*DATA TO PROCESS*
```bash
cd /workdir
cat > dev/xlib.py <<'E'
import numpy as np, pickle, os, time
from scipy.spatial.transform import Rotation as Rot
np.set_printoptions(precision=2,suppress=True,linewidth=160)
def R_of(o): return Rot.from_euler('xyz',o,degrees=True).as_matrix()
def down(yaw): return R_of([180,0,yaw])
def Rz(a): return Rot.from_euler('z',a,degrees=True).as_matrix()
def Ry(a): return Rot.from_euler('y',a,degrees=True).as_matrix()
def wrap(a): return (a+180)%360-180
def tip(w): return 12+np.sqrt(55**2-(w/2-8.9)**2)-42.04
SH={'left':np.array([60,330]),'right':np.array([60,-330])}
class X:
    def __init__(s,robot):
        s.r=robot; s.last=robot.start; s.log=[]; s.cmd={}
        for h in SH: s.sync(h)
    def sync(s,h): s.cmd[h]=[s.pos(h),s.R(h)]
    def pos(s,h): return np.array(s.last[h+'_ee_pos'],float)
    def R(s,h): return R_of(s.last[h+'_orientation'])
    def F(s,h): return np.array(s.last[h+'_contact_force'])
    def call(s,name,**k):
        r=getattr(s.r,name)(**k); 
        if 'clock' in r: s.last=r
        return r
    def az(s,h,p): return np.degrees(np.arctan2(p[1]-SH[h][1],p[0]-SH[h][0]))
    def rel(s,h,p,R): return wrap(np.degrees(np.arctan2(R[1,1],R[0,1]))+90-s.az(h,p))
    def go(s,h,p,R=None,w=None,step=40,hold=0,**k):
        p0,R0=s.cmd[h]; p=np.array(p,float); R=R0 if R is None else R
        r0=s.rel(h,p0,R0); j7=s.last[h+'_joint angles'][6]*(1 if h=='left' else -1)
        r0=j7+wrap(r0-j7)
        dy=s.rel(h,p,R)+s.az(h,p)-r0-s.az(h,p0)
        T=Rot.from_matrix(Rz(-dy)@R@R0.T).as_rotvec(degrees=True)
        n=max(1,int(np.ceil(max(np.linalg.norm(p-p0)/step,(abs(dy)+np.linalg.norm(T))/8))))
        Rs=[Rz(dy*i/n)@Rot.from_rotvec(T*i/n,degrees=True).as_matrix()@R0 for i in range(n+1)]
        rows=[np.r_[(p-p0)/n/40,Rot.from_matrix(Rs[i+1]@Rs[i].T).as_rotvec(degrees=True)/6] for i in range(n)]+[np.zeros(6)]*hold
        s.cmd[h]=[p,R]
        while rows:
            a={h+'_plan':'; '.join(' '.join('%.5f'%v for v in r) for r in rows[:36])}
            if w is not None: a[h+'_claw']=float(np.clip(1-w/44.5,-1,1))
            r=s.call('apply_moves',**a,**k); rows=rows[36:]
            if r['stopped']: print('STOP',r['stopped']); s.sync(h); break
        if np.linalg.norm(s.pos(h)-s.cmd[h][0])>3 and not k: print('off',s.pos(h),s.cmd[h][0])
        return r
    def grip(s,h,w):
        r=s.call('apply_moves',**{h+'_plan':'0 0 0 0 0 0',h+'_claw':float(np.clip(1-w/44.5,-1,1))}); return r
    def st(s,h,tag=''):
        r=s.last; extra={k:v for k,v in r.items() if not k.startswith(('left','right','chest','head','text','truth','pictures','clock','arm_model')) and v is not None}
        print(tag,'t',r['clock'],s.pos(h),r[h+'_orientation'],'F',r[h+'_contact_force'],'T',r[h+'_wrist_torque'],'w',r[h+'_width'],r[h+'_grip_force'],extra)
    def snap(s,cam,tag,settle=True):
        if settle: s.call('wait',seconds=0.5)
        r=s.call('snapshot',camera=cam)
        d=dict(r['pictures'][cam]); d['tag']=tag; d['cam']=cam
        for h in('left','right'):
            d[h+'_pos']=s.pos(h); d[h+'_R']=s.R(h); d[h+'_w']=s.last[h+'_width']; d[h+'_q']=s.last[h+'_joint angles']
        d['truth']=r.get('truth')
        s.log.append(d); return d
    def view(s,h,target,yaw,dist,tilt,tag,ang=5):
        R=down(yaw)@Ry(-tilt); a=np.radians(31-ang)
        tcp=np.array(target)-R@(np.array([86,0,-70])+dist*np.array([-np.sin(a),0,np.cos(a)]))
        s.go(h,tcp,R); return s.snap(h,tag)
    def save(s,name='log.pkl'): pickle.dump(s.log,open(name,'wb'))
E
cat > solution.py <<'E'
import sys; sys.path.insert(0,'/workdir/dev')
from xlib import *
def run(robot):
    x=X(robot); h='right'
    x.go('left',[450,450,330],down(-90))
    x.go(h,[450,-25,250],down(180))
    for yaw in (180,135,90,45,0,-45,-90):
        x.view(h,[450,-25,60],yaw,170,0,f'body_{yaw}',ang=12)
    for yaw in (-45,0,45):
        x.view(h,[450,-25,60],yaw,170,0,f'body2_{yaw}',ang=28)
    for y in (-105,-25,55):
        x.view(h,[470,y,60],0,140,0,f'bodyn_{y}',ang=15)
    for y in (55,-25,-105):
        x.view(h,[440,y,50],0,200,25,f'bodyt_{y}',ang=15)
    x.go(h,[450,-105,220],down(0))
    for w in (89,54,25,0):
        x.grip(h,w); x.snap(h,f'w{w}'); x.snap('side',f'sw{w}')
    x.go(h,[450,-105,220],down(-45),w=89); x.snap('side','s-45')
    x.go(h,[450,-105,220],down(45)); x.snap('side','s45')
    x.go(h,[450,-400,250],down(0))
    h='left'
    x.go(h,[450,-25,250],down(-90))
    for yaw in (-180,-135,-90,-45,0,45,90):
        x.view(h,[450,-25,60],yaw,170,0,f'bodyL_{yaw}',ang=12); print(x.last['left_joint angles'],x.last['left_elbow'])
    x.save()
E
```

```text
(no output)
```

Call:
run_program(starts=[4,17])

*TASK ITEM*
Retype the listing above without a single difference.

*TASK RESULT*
```bash
cd /workdir
cat > dev/xlib.py <<'E'
import numpy as np, pickle, os, time
from scipy.spatial.transform import Rotation as Rot
np.set_printoptions(precision=2,suppress=True,linewidth=160)
def R_of(o): return Rot.from_euler('xyz',o,degrees=True).as_matrix()
def down(yaw): return R_of([180,0,yaw])
def Rz(a): return Rot.from_euler('z',a,degrees=True).as_matrix()
def Ry(a): return Rot.from_euler('y',a,degrees=True).as_matrix()
def wrap(a): return (a+180)%360-180
def tip(w): return 12+np.sqrt(55**2-(w/2-8.9)**2)-42.04
SH={'left':np.array([60,330]),'right':np.array([60,-330])}
class X:
    def __init__(s,robot):
        s.r=robot; s.last=robot.start; s.log=[]; s.cmd={}
        for h in SH: s.sync(h)
    def sync(s,h): s.cmd[h]=[s.pos(h),s.R(h)]
    def pos(s,h): return np.array(s.last[h+'_ee_pos'],float)
    def R(s,h): return R_of(s.last[h+'_orientation'])
    def F(s,h): return np.array(s.last[h+'_contact_force'])
    def call(s,name,**k):
        r=getattr(s.r,name)(**k); 
        if 'clock' in r: s.last=r
        return r
    def az(s,h,p): return np.degrees(np.arctan2(p[1]-SH[h][1],p[0]-SH[h][0]))
    def rel(s,h,p,R): return wrap(np.degrees(np.arctan2(R[1,1],R[0,1]))+90-s.az(h,p))
    def go(s,h,p,R=None,w=None,step=40,hold=0,**k):
        p0,R0=s.cmd[h]; p=np.array(p,float); R=R0 if R is None else R
        r0=s.rel(h,p0,R0); j7=s.last[h+'_joint angles'][6]*(1 if h=='left' else -1)
        r0=j7+wrap(r0-j7)
        dy=s.rel(h,p,R)+s.az(h,p)-r0-s.az(h,p0)
        T=Rot.from_matrix(Rz(-dy)@R@R0.T).as_rotvec(degrees=True)
        n=max(1,int(np.ceil(max(np.linalg.norm(p-p0)/step,(abs(dy)+np.linalg.norm(T))/8))))
        Rs=[Rz(dy*i/n)@Rot.from_rotvec(T*i/n,degrees=True).as_matrix()@R0 for i in range(n+1)]
        rows=[np.r_[(p-p0)/n/40,Rot.from_matrix(Rs[i+1]@Rs[i].T).as_rotvec(degrees=True)/6] for i in range(n)]+[np.zeros(6)]*hold
        s.cmd[h]=[p,R]
        while rows:
            a={h+'_plan':'; '.join(' '.join('%.5f'%v for v in r) for r in rows[:36])}
            if w is not None: a[h+'_claw']=float(np.clip(1-w/44.5,-1,1))
            r=s.call('apply_moves',**a,**k); rows=rows[36:]
            if r['stopped']: print('STOP',r['stopped']); s.sync(h); break
        if np.linalg.norm(s.pos(h)-s.cmd[h][0])>3 and not k: print('off',s.pos(h),s.cmd[h][0])
        return r
    def grip(s,h,w):
        r=s.call('apply_moves',**{h+'_plan':'0 0 0 0 0 0',h+'_claw':float(np.clip(1-w/44.5,-1,1))}); return r
    def st(s,h,tag=''):
        r=s.last; extra={k:v for k,v in r.items() if not k.startswith(('left','right','chest','head','text','truth','pictures','clock','arm_model')) and v is not None}
        print(tag,'t',r['clock'],s.pos(h),r[h+'_orientation'],'F',r[h+'_contact_force'],'T',r[h+'_wrist_torque'],'w',r[h+'_width'],r[h+'_grip_force'],extra)
    def snap(s,cam,tag,settle=True):
        if settle: s.call('wait',seconds=0.5)
        r=s.call('snapshot',camera=cam)
        d=dict(r['pictures'][cam]); d['tag']=tag; d['cam']=cam
        for h in('left','right'):
            d[h+'_pos']=s.pos(h); d[h+'_R']=s.R(h); d[h+'_w']=s.last[h+'_width']; d[h+'_q']=s.last[h+'_joint angles']
        d['truth']=r.get('truth')
        s.log.append(d); return d
    def view(s,h,target,yaw,dist,tilt,tag,ang=5):
        R=down(yaw)@Ry(-tilt); a=np.radians(31-ang)
        tcp=np.array(target)-R@(np.array([86,0,-70])+dist*np.array([-np.sin(a),0,np.cos(a)]))
        s.go(h,tcp,R); return s.snap(h,tag)
    def save(s,name='log.pkl'): pickle.dump(s.log,open(name,'wb'))
E
cat > solution.py <<'E'
import sys; sys.path.insert(0,'/workdir/dev')
from xlib import *
def run(robot):
    x=X(robot); h='right'
    x.go('left',[450,450,330],down(-90))
    x.go(h,[450,-25,250],down(180))
    for yaw in (180,135,90,45,0,-45,-90):
        x.view(h,[450,-25,60],yaw,170,0,f'body_{yaw}',ang=12)
    for yaw in (-45,0,45):
        x.view(h,[450,-25,60],yaw,170,0,f'body2_{yaw}',ang=28)
    for y in (-105,-25,55):
        x.view(h,[470,y,60],0,140,0,f'bodyn_{y}',ang=15)
    for y in (55,-25,-105):
        x.view(h,[440,y,50],0,200,25,f'bodyt_{y}',ang=15)
    x.go(h,[450,-105,220],down(0))
    for w in (89,54,25,0):
        x.grip(h,w); x.snap(h,f'w{w}'); x.snap('side',f'sw{w}')
    x.go(h,[450,-105,220],down(-45),w=89); x.snap('side','s-45')
    x.go(h,[450,-105,220],down(45)); x.snap('side','s45')
    x.go(h,[450,-400,250],down(0))
    h='left'
    x.go(h,[450,-25,250],down(-90))
    for yaw in (-180,-135,-90,-45,0,45,90):
        x.view(h,[450,-25,60],yaw,170,0,f'bodyL_{yaw}',ang=12); print(x.last['left_joint angles'],x.last['left_elbow'])
    x.save()
E
```

```text
(no output)
```

Call:
run_program(starts=[4,17])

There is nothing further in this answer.